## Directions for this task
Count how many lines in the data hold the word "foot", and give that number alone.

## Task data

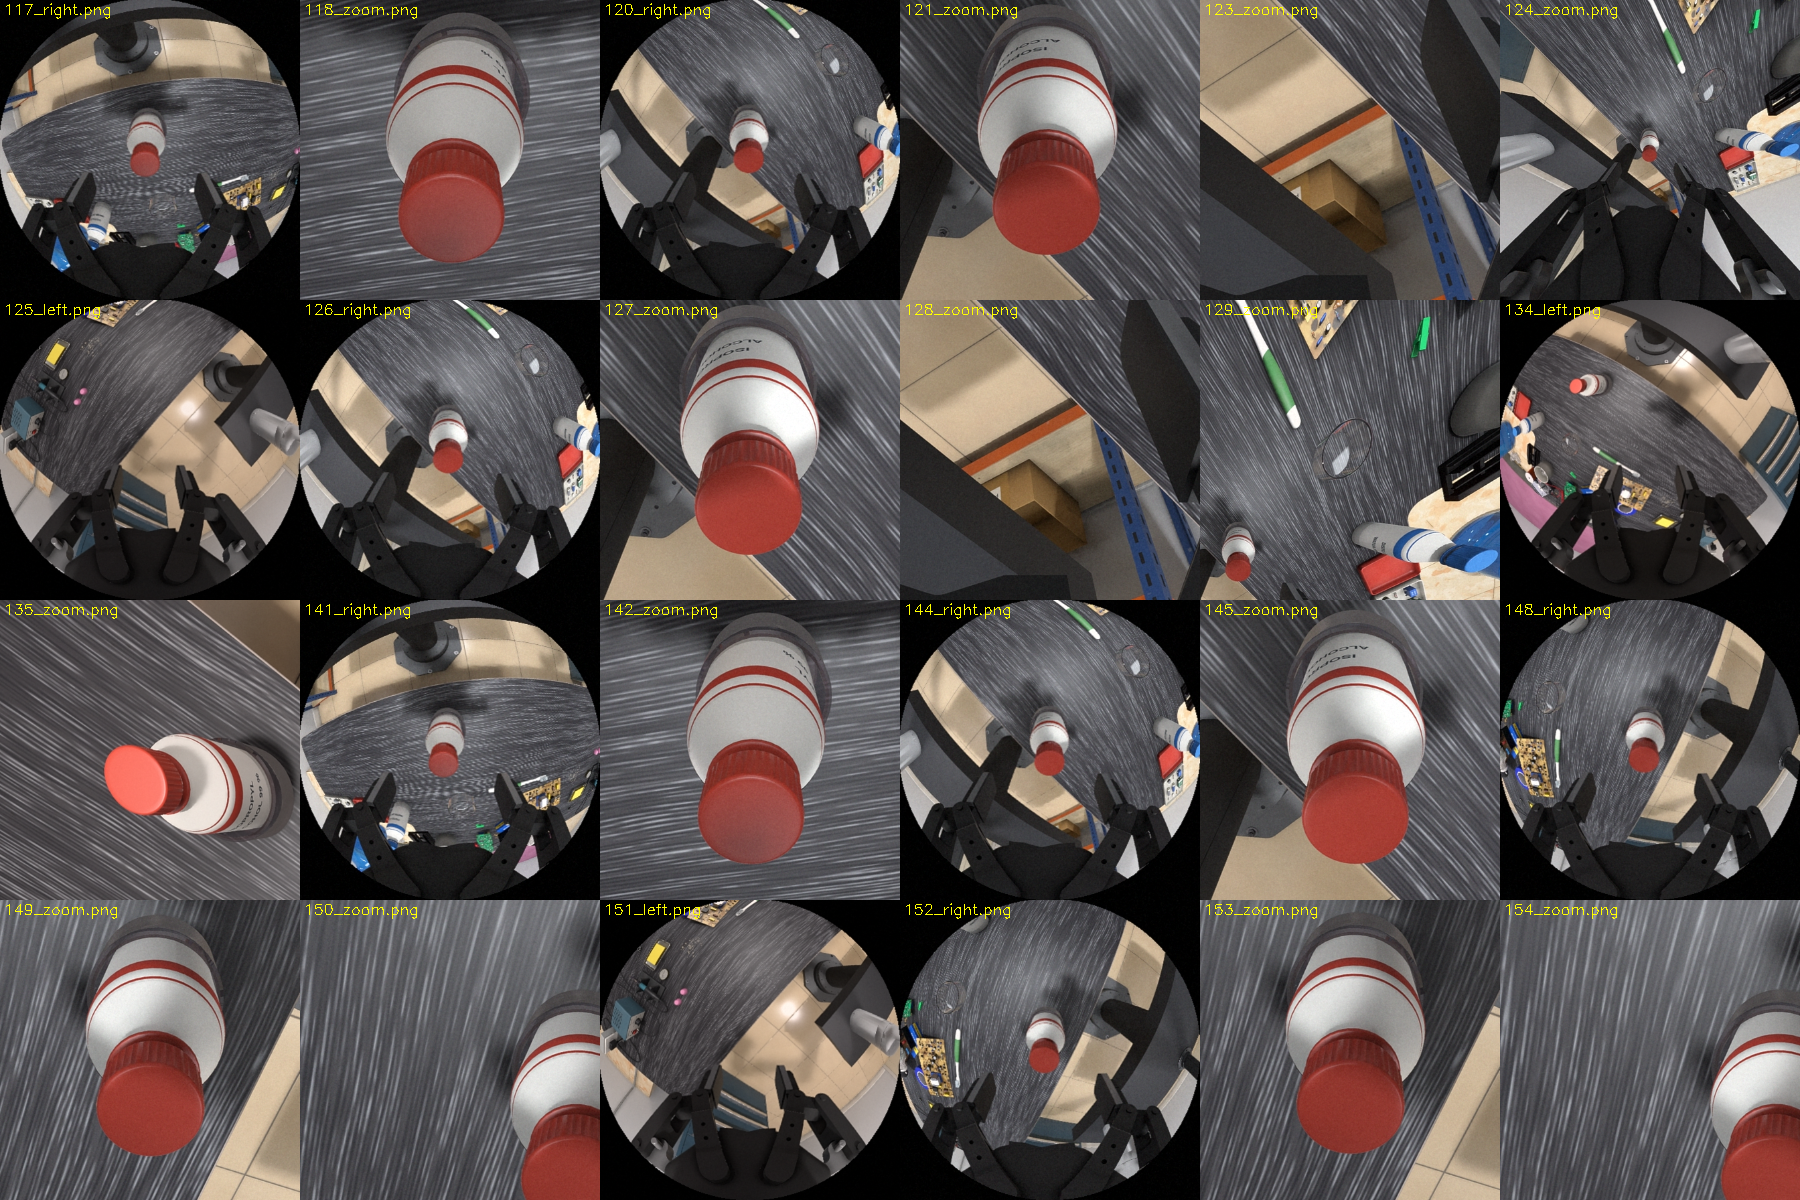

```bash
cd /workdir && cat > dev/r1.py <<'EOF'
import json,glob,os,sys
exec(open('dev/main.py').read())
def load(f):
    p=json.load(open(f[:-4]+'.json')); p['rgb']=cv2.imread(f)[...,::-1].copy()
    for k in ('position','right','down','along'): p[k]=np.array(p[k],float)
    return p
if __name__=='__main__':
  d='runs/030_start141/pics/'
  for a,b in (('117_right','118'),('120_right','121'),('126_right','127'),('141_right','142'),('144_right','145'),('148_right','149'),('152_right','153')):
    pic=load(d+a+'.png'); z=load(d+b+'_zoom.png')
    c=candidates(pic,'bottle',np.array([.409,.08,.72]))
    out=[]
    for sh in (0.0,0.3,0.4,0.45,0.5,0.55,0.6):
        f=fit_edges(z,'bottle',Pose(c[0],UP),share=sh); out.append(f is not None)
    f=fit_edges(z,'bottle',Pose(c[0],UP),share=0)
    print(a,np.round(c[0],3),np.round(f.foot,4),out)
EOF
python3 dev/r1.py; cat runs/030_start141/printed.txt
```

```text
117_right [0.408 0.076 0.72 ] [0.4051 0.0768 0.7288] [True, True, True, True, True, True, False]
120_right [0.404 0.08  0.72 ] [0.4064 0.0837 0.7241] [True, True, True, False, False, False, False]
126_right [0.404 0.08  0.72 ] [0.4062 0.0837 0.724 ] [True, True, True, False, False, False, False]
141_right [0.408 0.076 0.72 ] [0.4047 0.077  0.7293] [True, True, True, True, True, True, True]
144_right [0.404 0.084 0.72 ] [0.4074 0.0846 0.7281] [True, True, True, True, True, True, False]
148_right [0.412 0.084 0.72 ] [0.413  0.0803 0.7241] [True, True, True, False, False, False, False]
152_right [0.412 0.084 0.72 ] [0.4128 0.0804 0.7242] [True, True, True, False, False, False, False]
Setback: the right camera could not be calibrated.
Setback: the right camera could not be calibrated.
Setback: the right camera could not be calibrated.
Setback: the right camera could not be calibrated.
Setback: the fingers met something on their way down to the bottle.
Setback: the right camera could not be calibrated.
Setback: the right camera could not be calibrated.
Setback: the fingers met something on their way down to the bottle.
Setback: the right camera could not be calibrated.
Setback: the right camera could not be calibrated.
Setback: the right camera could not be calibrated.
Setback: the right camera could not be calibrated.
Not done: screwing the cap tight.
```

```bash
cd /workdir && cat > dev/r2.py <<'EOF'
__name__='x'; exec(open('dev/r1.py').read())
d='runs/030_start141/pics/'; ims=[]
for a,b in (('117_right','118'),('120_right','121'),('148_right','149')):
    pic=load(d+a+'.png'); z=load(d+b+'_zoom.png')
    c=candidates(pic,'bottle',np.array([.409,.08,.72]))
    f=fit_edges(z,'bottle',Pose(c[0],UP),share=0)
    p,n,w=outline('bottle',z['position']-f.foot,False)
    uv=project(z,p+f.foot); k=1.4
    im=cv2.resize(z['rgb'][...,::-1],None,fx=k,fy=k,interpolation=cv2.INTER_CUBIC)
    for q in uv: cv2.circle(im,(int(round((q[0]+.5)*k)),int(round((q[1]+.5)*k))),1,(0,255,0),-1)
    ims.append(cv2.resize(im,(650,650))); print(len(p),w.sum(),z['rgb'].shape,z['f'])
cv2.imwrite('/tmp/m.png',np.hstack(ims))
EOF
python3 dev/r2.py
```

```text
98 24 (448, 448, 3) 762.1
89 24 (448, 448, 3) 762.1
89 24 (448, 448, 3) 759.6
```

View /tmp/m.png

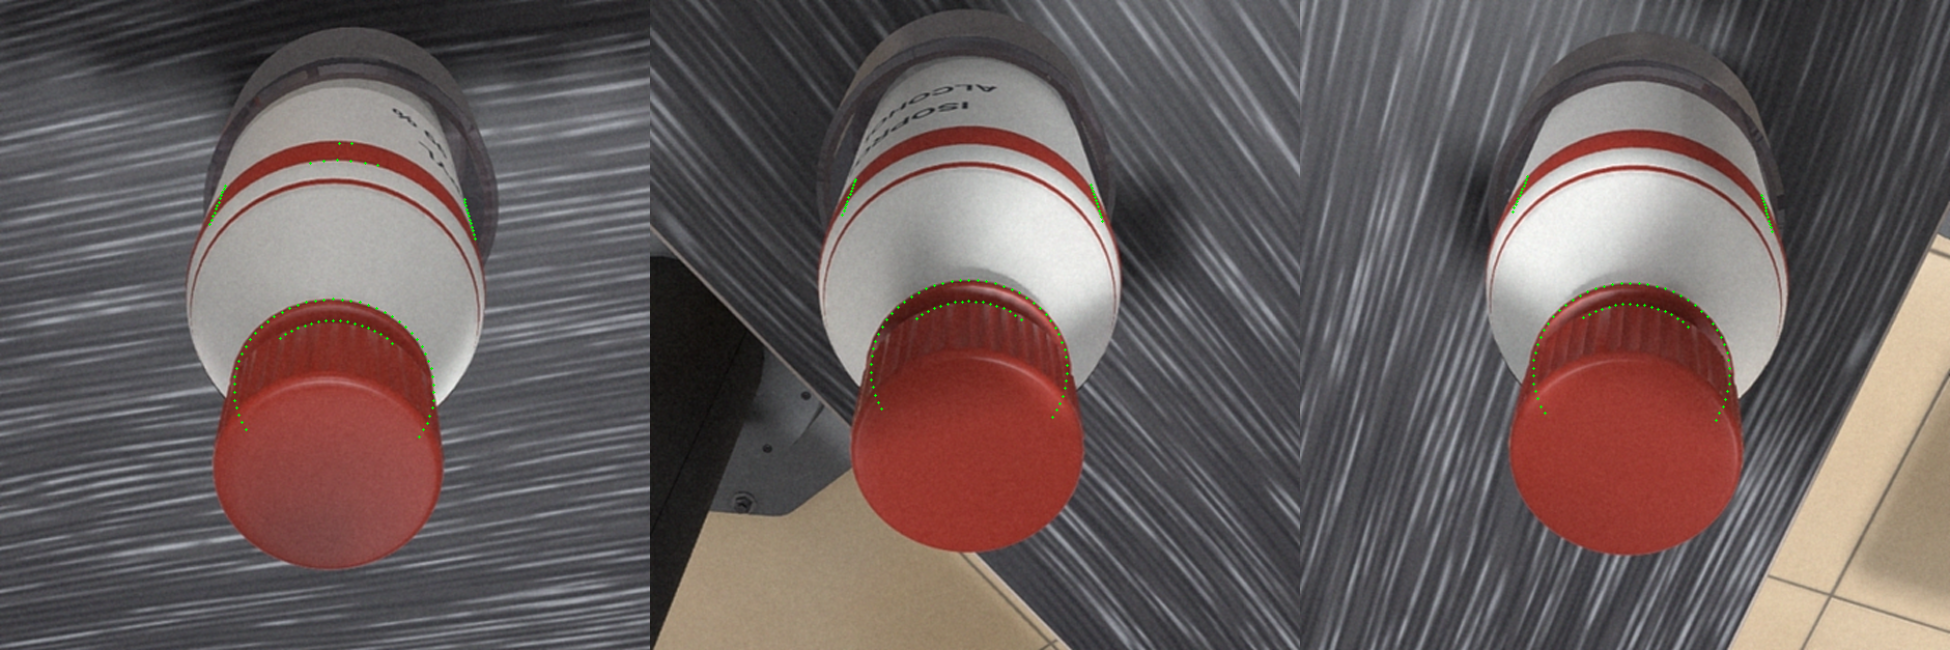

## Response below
3